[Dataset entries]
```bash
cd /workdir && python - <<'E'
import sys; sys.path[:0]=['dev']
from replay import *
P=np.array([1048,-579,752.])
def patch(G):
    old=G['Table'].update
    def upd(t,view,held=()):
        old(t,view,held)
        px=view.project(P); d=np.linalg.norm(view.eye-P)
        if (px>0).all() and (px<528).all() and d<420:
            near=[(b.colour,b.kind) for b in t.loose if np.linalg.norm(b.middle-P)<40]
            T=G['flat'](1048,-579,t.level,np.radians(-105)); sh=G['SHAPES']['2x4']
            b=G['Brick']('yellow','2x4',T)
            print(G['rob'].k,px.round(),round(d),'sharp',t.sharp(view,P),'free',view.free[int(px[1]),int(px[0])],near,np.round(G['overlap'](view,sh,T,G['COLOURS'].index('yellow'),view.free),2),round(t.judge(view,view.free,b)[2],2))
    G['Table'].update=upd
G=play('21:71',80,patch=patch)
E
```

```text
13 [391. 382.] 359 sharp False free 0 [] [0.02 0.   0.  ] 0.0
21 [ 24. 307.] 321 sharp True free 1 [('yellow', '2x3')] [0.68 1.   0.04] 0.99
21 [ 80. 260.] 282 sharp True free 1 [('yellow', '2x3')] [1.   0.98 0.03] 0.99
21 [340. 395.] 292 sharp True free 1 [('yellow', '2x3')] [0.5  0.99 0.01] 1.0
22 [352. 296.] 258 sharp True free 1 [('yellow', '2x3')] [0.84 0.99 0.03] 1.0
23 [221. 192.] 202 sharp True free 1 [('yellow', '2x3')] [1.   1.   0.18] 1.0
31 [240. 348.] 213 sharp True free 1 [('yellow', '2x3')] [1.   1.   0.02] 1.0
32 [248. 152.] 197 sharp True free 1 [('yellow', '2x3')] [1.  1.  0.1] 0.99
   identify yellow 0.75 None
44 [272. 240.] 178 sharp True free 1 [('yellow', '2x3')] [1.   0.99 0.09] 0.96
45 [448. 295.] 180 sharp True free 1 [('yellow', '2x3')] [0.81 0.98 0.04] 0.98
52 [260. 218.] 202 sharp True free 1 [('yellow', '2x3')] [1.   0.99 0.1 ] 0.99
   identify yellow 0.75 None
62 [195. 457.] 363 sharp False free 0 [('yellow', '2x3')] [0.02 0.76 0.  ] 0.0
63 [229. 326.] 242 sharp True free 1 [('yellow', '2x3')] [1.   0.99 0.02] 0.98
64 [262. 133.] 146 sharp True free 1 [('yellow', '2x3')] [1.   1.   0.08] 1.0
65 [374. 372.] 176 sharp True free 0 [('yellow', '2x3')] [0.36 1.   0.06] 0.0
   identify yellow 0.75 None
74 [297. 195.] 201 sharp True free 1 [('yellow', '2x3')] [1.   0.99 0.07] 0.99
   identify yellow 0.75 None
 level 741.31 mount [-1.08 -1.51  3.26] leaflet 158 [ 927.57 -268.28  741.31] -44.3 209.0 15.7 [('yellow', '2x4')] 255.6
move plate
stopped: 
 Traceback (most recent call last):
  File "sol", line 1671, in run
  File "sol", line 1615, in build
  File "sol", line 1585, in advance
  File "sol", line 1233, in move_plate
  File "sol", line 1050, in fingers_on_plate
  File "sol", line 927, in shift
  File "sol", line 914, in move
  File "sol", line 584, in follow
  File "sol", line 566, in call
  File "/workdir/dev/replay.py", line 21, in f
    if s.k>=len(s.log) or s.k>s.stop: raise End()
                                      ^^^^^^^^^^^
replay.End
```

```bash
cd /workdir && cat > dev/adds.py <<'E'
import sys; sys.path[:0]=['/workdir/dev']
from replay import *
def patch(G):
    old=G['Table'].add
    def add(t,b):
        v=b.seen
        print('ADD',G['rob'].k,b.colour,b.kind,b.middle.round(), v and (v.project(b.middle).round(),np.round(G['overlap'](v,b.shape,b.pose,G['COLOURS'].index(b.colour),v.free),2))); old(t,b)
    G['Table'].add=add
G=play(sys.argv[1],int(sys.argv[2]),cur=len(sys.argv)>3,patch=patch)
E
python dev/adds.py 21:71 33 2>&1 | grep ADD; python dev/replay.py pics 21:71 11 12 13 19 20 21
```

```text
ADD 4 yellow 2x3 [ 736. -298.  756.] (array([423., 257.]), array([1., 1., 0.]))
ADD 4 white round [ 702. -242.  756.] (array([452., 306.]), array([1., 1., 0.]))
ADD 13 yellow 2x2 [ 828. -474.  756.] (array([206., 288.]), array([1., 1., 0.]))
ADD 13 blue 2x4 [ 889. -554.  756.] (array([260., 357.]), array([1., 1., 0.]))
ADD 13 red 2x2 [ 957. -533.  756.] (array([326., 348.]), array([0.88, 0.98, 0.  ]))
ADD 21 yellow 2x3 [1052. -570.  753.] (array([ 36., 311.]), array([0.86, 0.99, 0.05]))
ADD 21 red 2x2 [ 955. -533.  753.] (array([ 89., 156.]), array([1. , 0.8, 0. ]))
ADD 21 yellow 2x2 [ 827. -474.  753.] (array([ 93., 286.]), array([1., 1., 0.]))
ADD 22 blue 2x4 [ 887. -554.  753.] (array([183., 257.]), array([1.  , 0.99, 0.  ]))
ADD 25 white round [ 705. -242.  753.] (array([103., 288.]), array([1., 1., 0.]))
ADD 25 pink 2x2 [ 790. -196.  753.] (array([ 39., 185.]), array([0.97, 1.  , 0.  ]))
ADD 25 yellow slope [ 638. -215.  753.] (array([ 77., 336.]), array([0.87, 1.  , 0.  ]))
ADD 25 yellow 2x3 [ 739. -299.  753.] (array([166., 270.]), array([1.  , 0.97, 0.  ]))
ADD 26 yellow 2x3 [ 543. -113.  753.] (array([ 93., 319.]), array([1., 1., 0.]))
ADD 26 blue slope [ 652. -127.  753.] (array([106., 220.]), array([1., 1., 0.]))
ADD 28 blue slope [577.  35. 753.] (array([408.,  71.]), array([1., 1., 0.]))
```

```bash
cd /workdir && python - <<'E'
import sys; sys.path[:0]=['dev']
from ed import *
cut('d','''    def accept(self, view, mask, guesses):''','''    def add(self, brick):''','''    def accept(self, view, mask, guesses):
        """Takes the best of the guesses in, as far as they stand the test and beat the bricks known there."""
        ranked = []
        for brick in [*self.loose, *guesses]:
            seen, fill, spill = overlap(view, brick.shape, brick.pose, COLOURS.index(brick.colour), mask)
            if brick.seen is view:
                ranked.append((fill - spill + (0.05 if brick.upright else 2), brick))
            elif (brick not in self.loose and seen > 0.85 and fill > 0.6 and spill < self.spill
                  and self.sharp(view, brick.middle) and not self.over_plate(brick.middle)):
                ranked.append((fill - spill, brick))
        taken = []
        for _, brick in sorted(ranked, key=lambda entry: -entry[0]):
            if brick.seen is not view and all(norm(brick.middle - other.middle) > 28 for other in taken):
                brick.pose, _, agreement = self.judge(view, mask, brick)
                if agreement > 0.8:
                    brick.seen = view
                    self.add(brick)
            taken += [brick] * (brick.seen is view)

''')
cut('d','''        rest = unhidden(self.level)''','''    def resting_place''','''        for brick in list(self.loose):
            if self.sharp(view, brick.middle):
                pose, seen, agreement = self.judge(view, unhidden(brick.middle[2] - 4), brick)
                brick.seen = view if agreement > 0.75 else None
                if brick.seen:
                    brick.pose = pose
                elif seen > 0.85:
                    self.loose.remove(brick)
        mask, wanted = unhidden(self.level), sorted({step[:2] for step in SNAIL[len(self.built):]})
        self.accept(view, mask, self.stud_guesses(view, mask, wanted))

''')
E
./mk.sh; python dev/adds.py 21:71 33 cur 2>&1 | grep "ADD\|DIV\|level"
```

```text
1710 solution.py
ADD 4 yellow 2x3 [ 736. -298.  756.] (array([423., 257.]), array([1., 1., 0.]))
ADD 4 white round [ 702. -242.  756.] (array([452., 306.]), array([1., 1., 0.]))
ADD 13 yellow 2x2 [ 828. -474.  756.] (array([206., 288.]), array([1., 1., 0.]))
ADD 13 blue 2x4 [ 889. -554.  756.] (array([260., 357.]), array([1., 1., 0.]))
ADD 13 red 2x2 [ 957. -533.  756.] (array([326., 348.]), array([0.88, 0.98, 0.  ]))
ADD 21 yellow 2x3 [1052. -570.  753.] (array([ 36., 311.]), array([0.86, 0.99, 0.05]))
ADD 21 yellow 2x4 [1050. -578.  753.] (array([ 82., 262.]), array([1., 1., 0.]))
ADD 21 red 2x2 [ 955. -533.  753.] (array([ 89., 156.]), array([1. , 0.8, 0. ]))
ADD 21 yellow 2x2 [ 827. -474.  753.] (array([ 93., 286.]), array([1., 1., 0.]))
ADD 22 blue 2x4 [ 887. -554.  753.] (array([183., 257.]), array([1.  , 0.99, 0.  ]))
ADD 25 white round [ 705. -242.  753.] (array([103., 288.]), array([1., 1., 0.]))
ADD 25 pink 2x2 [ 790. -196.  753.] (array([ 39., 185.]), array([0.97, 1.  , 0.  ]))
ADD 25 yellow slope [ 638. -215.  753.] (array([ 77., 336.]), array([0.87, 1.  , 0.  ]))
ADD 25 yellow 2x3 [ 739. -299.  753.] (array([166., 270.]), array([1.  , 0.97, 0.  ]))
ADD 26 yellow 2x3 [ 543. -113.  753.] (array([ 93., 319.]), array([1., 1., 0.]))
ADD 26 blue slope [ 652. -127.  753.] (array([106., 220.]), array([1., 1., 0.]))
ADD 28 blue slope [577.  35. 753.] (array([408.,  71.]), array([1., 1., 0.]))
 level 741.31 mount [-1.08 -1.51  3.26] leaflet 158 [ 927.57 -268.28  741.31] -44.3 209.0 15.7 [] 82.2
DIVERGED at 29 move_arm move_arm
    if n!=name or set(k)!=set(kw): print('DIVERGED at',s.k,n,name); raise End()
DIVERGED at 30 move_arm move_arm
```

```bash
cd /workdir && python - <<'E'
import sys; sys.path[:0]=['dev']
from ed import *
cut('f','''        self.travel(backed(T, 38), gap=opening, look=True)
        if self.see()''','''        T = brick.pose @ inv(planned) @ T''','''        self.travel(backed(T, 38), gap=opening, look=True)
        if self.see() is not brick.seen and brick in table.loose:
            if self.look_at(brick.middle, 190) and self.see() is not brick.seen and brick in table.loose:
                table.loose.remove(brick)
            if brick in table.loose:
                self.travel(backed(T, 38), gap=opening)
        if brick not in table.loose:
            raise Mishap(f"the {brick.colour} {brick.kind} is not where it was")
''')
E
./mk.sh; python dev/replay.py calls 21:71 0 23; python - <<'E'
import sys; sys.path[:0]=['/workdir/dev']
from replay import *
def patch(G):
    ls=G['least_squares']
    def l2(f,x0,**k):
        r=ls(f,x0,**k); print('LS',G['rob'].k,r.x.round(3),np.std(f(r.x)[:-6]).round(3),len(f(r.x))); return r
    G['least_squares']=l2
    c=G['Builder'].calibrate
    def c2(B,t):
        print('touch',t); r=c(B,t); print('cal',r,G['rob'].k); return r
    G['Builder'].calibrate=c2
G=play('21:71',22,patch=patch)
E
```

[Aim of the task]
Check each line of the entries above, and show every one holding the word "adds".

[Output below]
cd /workdir && cat > dev/adds.py <<'E'
python dev/adds.py 21:71 33 2>&1 | grep ADD; python dev/replay.py pics 21:71 11 12 13 19 20 21
./mk.sh; python dev/adds.py 21:71 33 cur 2>&1 | grep "ADD\|DIV\|level"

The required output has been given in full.